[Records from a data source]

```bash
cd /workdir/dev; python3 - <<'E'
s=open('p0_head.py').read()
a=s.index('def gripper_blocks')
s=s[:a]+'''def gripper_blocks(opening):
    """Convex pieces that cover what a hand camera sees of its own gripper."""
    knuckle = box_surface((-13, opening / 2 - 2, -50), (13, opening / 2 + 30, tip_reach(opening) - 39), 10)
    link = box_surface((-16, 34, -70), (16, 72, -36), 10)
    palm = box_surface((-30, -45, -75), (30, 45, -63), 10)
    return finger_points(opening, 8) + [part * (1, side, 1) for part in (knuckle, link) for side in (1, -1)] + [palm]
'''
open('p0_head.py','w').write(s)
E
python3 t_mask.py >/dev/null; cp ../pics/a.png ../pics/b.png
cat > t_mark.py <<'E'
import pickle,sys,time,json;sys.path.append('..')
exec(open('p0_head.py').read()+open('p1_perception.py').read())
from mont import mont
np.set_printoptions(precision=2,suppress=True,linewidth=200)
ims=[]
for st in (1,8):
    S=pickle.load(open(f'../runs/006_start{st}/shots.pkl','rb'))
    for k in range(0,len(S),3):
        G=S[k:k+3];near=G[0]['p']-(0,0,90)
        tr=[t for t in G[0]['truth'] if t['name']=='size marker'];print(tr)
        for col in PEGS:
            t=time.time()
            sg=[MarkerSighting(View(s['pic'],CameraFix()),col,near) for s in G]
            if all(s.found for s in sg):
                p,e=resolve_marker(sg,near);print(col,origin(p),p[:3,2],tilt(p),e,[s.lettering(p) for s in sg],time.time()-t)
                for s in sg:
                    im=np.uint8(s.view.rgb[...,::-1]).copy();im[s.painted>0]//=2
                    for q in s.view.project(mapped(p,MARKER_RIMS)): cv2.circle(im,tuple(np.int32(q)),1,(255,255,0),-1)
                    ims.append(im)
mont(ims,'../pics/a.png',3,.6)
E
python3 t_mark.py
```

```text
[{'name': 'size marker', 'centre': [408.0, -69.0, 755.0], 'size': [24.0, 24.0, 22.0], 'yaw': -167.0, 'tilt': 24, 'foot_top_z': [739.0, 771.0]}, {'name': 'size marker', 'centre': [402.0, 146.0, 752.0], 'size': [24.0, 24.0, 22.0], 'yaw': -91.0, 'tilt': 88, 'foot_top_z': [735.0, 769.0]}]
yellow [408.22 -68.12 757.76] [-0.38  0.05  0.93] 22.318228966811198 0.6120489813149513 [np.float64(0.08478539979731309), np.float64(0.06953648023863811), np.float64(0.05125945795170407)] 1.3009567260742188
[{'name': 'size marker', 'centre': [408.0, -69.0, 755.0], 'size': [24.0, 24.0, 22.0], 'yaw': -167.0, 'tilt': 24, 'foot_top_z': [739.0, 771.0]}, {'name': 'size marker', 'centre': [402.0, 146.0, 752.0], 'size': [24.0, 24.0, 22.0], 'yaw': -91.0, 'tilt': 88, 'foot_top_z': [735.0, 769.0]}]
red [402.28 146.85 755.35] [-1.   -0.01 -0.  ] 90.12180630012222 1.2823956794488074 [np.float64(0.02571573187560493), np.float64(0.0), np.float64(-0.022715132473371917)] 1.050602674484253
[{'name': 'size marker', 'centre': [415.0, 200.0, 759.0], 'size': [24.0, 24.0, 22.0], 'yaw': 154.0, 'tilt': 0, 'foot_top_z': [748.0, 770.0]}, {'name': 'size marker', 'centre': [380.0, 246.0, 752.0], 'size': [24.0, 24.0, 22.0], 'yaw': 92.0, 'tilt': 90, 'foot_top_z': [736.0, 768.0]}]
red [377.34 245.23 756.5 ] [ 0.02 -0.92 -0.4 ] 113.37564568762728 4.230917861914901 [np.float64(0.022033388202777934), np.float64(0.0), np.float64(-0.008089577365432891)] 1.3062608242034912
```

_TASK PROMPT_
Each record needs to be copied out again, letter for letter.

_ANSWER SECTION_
```bash
cd /workdir/dev; python3 - <<'E'
s=open('p0_head.py').read()
a=s.index('def gripper_blocks')
s=s[:a]+'''def gripper_blocks(opening):
    """Convex pieces that cover what a hand camera sees of its own gripper."""
    knuckle = box_surface((-13, opening / 2 - 2, -50), (13, opening / 2 + 30, tip_reach(opening) - 39), 10)
    link = box_surface((-16, 34, -70), (16, 72, -36), 10)
    palm = box_surface((-30, -45, -75), (30, 45, -63), 10)
    return finger_points(opening, 8) + [part * (1, side, 1) for part in (knuckle, link) for side in (1, -1)] + [palm]
'''
open('p0_head.py','w').write(s)
E
python3 t_mask.py >/dev/null; cp ../pics/a.png ../pics/b.png
cat > t_mark.py <<'E'
import pickle,sys,time,json;sys.path.append('..')
exec(open('p0_head.py').read()+open('p1_perception.py').read())
from mont import mont
np.set_printoptions(precision=2,suppress=True,linewidth=200)
ims=[]
for st in (1,8):
    S=pickle.load(open(f'../runs/006_start{st}/shots.pkl','rb'))
    for k in range(0,len(S),3):
        G=S[k:k+3];near=G[0]['p']-(0,0,90)
        tr=[t for t in G[0]['truth'] if t['name']=='size marker'];print(tr)
        for col in PEGS:
            t=time.time()
            sg=[MarkerSighting(View(s['pic'],CameraFix()),col,near) for s in G]
            if all(s.found for s in sg):
                p,e=resolve_marker(sg,near);print(col,origin(p),p[:3,2],tilt(p),e,[s.lettering(p) for s in sg],time.time()-t)
                for s in sg:
                    im=np.uint8(s.view.rgb[...,::-1]).copy();im[s.painted>0]//=2
                    for q in s.view.project(mapped(p,MARKER_RIMS)): cv2.circle(im,tuple(np.int32(q)),1,(255,255,0),-1)
                    ims.append(im)
mont(ims,'../pics/a.png',3,.6)
E
python3 t_mark.py
```

```text
[{'name': 'size marker', 'centre': [408.0, -69.0, 755.0], 'size': [24.0, 24.0, 22.0], 'yaw': -167.0, 'tilt': 24, 'foot_top_z': [739.0, 771.0]}, {'name': 'size marker', 'centre': [402.0, 146.0, 752.0], 'size': [24.0, 24.0, 22.0], 'yaw': -91.0, 'tilt': 88, 'foot_top_z': [735.0, 769.0]}]
yellow [408.22 -68.12 757.76] [-0.38  0.05  0.93] 22.318228966811198 0.6120489813149513 [np.float64(0.08478539979731309), np.float64(0.06953648023863811), np.float64(0.05125945795170407)] 1.3009567260742188
[{'name': 'size marker', 'centre': [408.0, -69.0, 755.0], 'size': [24.0, 24.0, 22.0], 'yaw': -167.0, 'tilt': 24, 'foot_top_z': [739.0, 771.0]}, {'name': 'size marker', 'centre': [402.0, 146.0, 752.0], 'size': [24.0, 24.0, 22.0], 'yaw': -91.0, 'tilt': 88, 'foot_top_z': [735.0, 769.0]}]
red [402.28 146.85 755.35] [-1.   -0.01 -0.  ] 90.12180630012222 1.2823956794488074 [np.float64(0.02571573187560493), np.float64(0.0), np.float64(-0.022715132473371917)] 1.050602674484253
[{'name': 'size marker', 'centre': [415.0, 200.0, 759.0], 'size': [24.0, 24.0, 22.0], 'yaw': 154.0, 'tilt': 0, 'foot_top_z': [748.0, 770.0]}, {'name': 'size marker', 'centre': [380.0, 246.0, 752.0], 'size': [24.0, 24.0, 22.0], 'yaw': 92.0, 'tilt': 90, 'foot_top_z': [736.0, 768.0]}]
red [377.34 245.23 756.5 ] [ 0.02 -0.92 -0.4 ] 113.37564568762728 4.230917861914901 [np.float64(0.022033388202777934), np.float64(0.0), np.float64(-0.008089577365432891)] 1.3062608242034912
```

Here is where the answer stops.